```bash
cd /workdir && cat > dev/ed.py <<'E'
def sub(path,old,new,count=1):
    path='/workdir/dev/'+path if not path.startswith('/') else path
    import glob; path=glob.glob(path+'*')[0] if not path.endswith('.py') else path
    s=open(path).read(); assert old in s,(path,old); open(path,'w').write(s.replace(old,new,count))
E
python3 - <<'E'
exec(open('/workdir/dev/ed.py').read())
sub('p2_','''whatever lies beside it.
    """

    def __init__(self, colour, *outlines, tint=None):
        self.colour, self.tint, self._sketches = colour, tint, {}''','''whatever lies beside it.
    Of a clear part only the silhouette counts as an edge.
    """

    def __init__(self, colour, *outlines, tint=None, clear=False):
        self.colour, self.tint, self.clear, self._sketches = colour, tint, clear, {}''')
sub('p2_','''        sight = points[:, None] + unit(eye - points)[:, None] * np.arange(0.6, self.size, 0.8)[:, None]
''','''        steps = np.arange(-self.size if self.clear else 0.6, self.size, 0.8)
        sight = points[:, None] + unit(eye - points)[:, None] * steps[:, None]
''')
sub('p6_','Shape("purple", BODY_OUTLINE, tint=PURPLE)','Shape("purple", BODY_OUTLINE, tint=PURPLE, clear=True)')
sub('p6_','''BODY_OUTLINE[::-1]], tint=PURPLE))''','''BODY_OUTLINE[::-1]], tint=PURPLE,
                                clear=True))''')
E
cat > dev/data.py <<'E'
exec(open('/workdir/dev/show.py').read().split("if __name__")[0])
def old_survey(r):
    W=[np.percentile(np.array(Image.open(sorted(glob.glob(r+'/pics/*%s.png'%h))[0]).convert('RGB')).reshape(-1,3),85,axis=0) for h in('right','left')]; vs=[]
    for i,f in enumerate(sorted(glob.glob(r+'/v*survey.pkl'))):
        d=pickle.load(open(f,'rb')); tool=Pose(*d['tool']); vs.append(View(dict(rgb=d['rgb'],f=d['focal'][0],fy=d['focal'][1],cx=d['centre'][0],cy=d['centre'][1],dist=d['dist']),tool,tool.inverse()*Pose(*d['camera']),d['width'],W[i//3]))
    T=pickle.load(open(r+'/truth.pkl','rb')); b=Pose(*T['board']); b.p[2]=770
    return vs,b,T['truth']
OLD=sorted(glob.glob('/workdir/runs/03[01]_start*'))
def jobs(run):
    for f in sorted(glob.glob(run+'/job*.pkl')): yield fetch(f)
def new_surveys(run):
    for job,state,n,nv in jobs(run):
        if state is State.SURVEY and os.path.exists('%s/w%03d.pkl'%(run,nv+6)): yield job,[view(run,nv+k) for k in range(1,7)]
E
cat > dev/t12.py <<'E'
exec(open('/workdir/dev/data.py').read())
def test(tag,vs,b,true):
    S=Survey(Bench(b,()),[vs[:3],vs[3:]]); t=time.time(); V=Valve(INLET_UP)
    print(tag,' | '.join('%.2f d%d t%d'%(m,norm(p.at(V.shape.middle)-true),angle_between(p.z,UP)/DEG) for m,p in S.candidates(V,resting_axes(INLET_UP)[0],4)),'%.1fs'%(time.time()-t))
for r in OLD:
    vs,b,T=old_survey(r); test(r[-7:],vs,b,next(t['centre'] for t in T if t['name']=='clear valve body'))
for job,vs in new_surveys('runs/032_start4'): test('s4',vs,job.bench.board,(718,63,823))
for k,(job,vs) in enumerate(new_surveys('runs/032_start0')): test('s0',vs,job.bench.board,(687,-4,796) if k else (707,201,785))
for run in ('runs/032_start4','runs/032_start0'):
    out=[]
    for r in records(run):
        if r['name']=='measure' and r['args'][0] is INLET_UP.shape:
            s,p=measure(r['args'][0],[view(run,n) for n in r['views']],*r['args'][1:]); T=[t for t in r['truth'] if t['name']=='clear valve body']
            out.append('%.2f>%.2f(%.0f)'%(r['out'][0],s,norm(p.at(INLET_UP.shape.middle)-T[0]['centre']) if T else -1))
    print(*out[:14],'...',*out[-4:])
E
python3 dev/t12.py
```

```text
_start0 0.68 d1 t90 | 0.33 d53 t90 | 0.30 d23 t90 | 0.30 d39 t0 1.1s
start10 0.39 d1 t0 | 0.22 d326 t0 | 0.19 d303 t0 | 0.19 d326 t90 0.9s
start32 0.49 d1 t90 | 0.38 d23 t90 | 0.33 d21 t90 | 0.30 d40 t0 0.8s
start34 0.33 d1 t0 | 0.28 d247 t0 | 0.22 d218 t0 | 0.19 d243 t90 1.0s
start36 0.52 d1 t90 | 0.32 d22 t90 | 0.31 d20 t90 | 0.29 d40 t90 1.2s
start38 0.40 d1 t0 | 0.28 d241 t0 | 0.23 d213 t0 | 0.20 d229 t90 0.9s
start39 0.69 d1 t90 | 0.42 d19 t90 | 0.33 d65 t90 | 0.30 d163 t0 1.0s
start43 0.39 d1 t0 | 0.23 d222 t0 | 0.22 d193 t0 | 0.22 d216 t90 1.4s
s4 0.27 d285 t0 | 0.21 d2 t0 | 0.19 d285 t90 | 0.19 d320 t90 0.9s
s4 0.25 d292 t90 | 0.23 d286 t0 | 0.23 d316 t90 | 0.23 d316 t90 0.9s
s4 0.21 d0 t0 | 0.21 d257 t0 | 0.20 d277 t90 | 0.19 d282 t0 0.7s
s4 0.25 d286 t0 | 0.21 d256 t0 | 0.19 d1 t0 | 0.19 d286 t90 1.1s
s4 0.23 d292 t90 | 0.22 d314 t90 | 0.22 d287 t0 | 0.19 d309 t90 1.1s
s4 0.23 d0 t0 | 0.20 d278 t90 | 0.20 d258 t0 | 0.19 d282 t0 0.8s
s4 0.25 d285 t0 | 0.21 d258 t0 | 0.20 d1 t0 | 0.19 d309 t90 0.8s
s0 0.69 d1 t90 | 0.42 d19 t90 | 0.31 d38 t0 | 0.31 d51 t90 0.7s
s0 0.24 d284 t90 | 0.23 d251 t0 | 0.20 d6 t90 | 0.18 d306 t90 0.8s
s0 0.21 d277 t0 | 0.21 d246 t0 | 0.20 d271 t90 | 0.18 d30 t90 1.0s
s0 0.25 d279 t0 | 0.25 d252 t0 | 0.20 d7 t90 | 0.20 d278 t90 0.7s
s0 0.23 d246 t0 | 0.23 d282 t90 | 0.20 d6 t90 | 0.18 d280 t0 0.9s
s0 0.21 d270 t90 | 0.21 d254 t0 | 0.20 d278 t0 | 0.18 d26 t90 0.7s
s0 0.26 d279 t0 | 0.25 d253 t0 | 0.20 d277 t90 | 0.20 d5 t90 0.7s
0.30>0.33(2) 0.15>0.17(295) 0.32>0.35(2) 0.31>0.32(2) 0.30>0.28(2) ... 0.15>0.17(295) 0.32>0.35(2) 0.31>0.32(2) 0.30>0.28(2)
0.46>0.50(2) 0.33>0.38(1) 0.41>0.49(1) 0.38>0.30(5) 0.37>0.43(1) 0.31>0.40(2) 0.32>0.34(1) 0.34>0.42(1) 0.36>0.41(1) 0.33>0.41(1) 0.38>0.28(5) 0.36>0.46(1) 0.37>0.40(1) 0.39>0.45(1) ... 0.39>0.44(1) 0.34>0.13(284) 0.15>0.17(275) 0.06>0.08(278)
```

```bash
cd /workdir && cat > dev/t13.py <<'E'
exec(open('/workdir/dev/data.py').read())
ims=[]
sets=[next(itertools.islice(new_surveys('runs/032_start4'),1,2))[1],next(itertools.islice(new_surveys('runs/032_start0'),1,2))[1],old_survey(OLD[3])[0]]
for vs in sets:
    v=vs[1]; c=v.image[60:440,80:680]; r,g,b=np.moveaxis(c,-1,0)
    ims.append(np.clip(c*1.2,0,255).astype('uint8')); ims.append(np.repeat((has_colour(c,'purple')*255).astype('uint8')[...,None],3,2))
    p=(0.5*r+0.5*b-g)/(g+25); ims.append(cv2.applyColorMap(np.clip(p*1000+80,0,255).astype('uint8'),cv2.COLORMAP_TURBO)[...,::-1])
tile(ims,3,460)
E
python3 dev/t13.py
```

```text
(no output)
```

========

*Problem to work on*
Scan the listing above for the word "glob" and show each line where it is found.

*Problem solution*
    import glob; path=glob.glob(path+'*')[0] if not path.endswith('.py') else path
    W=[np.percentile(np.array(Image.open(sorted(glob.glob(r+'/pics/*%s.png'%h))[0]).convert('RGB')).reshape(-1,3),85,axis=0) for h in('right','left')]; vs=[]
    for i,f in enumerate(sorted(glob.glob(r+'/v*survey.pkl'))):
OLD=sorted(glob.glob('/workdir/runs/03[01]_start*'))
    for f in sorted(glob.glob(run+'/job*.pkl')): yield fetch(f)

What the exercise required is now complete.